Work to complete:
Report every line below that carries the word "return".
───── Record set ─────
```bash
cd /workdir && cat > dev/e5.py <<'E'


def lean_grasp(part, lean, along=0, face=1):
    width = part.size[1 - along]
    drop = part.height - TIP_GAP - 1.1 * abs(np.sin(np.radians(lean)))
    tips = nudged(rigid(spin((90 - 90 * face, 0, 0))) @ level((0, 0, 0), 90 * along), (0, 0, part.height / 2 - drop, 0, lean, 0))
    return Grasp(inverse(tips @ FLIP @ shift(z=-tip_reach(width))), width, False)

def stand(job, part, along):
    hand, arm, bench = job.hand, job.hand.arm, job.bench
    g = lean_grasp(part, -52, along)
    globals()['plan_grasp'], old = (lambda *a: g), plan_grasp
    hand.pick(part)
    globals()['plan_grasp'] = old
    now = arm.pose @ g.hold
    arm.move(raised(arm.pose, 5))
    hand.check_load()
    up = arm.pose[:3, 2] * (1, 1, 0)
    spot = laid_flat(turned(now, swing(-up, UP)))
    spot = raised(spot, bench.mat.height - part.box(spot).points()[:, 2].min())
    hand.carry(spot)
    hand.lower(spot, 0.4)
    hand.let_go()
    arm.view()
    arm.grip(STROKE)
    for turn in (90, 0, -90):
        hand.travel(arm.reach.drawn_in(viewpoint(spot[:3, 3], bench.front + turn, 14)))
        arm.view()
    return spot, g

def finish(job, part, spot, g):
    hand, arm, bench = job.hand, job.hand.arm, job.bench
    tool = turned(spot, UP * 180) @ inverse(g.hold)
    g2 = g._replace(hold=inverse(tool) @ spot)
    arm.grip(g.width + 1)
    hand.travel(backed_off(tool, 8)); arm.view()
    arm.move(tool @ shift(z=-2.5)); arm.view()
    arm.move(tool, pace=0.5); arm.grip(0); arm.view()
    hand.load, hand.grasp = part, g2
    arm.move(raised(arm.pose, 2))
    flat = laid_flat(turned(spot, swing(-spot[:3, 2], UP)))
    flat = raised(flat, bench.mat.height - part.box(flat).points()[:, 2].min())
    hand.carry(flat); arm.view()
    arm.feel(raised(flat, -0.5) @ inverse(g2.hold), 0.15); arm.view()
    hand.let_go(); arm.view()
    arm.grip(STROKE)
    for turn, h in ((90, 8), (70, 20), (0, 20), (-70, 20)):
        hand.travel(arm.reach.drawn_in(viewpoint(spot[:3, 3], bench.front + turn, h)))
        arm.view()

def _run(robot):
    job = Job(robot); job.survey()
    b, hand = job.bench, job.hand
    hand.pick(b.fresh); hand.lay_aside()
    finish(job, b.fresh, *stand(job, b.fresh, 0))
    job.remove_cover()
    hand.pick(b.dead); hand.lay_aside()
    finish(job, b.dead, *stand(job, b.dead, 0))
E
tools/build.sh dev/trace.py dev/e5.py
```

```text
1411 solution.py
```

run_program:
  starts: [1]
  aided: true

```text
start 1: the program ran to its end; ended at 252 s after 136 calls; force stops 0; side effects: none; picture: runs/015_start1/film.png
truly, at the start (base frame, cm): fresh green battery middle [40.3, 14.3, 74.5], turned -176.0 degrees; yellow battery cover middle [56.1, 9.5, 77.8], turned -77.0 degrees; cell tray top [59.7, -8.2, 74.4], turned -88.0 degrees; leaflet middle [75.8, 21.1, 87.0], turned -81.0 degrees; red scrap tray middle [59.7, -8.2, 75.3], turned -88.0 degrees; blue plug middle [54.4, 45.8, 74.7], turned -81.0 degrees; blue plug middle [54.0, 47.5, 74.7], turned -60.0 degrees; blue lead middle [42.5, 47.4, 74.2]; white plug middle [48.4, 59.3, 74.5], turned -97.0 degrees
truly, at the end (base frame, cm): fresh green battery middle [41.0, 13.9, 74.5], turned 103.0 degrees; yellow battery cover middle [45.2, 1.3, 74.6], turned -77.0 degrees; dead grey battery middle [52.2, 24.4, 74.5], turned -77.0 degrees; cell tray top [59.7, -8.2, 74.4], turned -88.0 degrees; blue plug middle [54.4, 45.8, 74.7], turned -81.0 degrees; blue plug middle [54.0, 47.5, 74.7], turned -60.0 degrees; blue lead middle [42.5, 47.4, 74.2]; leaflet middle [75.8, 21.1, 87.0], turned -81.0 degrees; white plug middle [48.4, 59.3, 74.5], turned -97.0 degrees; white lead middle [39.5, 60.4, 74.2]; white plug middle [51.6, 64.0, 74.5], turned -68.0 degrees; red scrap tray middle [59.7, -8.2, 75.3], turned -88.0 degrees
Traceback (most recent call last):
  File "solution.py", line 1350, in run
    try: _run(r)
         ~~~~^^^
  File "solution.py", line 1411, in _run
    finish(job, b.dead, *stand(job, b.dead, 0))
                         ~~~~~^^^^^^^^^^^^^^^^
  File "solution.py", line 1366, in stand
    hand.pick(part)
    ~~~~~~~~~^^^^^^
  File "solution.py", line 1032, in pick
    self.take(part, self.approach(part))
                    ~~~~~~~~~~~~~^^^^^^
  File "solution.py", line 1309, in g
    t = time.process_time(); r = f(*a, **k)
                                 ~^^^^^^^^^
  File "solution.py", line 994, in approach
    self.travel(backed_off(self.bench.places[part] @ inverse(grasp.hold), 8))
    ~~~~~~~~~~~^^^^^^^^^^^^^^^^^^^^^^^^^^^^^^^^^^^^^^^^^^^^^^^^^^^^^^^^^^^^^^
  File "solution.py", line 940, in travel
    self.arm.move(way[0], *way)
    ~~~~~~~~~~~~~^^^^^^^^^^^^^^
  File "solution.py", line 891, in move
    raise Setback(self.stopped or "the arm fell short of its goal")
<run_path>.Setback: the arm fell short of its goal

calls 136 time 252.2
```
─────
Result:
    return Grasp(inverse(tips @ FLIP @ shift(z=-tip_reach(width))), width, False)
    return spot, g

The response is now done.